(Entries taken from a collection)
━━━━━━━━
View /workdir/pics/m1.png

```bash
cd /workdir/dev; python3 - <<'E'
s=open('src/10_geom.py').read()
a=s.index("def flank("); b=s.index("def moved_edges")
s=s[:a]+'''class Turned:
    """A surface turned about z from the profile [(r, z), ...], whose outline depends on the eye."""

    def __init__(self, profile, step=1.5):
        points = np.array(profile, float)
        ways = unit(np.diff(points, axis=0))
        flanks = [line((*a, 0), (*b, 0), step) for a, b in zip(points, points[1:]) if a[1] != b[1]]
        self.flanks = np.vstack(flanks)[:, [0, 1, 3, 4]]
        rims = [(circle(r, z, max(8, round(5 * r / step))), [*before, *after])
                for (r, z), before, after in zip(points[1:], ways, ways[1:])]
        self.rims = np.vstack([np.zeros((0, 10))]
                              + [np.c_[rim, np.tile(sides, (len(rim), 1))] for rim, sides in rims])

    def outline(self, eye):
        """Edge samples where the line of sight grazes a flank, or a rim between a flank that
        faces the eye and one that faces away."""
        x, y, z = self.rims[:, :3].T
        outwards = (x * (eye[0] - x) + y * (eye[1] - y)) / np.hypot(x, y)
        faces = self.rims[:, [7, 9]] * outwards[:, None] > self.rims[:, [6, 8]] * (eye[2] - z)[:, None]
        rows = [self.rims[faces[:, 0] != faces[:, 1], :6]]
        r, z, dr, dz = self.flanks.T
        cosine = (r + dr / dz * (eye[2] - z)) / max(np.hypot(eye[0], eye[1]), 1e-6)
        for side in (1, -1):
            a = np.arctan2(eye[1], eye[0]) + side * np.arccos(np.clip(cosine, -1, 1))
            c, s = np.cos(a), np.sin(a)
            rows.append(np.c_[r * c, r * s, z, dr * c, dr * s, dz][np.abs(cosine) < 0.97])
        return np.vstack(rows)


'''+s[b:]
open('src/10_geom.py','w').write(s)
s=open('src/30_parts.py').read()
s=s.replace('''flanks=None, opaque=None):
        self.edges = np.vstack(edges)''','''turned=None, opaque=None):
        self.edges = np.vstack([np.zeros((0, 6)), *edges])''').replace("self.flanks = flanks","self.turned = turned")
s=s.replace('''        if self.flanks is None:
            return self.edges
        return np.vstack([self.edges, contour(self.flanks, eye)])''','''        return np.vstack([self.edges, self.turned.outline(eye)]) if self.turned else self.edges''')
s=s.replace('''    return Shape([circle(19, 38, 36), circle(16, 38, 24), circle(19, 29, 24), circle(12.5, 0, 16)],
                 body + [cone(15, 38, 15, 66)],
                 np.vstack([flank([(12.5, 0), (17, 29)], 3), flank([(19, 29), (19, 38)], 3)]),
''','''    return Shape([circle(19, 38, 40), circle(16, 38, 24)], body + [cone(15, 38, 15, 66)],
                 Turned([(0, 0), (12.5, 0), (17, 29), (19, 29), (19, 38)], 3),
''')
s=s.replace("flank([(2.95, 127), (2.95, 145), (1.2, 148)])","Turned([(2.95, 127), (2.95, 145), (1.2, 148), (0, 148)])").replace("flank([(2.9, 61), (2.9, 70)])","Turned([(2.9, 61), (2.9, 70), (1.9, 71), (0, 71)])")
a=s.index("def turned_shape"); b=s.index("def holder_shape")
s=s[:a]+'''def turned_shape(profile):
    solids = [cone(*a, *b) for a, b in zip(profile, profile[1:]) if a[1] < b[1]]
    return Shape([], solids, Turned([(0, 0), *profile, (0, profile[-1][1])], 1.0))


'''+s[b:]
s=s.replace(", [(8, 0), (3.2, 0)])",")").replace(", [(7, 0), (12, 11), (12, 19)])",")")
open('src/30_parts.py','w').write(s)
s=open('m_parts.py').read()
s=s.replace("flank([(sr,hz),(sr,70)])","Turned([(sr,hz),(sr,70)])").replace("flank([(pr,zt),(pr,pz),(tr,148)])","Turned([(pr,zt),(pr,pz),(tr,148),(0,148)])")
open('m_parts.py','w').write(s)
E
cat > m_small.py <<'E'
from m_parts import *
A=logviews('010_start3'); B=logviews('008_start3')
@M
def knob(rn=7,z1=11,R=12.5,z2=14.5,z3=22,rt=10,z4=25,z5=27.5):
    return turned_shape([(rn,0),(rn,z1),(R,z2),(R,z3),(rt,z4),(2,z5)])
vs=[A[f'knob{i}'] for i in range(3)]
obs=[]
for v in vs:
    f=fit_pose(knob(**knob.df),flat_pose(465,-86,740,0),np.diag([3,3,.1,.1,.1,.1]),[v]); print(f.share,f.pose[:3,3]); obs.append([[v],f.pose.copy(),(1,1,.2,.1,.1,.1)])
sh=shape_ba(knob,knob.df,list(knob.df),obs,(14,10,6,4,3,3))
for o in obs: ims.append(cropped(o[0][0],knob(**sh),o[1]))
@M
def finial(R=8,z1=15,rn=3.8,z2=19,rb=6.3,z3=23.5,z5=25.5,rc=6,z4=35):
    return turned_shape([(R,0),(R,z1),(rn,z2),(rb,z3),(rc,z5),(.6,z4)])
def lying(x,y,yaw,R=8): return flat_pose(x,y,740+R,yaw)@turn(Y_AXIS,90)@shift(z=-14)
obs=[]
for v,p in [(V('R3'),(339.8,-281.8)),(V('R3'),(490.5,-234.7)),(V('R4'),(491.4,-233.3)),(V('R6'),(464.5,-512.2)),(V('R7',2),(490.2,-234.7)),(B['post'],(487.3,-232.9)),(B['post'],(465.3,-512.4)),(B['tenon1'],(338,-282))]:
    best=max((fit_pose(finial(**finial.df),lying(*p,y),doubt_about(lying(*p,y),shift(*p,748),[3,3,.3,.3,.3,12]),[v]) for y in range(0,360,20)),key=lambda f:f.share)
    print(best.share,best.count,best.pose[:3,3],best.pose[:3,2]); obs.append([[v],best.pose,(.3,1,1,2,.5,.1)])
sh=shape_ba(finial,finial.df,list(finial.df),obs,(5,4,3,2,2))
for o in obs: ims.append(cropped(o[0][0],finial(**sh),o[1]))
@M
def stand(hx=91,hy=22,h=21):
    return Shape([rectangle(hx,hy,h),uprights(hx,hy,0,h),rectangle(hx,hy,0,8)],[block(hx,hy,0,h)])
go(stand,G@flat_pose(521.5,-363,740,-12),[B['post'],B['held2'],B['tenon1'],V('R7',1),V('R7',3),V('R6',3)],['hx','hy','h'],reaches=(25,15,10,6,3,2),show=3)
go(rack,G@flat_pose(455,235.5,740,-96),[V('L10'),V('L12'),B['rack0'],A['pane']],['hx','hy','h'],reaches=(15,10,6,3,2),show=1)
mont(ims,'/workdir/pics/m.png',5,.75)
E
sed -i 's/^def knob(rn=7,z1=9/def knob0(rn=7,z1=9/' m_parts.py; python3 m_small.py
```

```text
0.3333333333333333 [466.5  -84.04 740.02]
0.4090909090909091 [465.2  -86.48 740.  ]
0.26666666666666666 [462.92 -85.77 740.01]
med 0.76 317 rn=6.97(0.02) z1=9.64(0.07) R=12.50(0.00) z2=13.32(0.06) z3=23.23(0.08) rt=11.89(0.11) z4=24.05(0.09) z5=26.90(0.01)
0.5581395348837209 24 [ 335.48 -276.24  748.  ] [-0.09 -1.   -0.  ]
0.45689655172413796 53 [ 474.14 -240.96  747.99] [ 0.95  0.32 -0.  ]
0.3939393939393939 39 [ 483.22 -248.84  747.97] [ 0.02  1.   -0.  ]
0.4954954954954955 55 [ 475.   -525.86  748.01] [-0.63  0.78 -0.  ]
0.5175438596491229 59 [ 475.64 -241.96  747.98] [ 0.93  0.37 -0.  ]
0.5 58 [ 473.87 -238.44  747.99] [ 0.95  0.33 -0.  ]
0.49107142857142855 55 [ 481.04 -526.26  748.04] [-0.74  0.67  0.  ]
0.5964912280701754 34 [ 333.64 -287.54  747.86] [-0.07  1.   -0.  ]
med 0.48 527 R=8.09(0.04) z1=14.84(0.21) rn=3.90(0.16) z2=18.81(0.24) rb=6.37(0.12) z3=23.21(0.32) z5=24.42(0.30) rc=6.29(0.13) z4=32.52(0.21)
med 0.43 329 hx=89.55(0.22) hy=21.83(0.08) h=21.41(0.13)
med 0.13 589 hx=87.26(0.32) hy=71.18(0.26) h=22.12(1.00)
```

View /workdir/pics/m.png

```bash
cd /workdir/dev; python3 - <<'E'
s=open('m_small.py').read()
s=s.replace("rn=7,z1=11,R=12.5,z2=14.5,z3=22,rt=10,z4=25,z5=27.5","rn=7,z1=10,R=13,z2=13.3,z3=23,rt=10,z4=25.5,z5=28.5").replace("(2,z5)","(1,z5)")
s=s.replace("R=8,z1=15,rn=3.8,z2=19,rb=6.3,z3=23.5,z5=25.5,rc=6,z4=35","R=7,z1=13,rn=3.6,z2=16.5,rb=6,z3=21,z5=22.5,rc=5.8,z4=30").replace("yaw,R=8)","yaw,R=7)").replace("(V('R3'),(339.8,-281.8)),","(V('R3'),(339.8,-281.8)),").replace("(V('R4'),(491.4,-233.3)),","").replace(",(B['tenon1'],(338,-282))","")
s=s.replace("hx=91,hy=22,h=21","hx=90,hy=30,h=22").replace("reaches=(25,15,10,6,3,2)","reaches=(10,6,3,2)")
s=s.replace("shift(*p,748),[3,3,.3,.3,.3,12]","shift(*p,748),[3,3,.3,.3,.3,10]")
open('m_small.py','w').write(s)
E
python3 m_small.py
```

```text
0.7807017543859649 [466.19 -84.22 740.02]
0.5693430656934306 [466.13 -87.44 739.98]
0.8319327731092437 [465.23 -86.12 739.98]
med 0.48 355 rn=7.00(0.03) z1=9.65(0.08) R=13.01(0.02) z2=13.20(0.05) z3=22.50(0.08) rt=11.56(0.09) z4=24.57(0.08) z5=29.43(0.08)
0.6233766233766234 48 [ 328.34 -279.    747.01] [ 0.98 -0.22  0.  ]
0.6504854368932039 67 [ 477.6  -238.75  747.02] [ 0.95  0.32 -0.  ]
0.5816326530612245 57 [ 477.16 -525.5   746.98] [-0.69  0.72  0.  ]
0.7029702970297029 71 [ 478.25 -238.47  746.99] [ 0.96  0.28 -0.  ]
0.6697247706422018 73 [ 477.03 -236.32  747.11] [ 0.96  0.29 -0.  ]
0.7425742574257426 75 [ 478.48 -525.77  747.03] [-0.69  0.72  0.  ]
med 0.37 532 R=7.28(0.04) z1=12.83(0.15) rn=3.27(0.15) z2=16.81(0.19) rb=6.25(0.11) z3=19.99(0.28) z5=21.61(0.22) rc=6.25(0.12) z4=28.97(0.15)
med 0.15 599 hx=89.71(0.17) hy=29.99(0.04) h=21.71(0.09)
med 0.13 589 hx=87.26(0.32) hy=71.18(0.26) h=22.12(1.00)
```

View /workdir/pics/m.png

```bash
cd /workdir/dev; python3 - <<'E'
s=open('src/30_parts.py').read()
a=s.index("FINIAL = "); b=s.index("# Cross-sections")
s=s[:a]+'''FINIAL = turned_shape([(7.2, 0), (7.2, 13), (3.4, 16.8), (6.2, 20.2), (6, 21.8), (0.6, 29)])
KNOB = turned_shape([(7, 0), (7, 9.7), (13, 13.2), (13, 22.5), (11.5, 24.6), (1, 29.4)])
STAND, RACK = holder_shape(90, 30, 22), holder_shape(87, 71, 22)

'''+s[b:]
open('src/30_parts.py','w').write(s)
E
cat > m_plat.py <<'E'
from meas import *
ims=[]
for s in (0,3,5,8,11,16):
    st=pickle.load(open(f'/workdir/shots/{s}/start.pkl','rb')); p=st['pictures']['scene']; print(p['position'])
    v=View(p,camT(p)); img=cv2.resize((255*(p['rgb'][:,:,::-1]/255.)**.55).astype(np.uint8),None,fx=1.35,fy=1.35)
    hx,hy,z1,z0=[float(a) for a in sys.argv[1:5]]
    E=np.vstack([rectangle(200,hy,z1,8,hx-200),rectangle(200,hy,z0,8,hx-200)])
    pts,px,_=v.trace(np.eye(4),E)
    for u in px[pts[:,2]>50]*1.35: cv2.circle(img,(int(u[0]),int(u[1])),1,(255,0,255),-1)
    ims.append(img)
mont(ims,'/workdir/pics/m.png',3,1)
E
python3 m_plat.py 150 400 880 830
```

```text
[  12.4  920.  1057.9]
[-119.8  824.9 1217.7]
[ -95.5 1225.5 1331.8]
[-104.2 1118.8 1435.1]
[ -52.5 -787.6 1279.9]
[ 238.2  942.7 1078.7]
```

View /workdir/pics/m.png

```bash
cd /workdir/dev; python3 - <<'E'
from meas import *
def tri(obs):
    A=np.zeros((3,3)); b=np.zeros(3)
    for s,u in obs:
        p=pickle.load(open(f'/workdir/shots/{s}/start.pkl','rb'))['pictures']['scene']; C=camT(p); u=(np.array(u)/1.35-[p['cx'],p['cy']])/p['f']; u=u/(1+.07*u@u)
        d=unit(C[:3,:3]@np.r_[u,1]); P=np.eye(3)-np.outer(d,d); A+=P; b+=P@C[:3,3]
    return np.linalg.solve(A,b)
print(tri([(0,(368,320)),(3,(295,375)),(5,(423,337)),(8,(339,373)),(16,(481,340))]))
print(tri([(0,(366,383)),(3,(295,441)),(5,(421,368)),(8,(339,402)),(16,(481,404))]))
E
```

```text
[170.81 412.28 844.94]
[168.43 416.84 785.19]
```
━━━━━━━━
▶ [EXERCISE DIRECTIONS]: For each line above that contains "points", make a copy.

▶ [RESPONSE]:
        points = np.array(profile, float)
        ways = unit(np.diff(points, axis=0))
        flanks = [line((*a, 0), (*b, 0), step) for a, b in zip(points, points[1:]) if a[1] != b[1]]
                for (r, z), before, after in zip(points[1:], ways, ways[1:])]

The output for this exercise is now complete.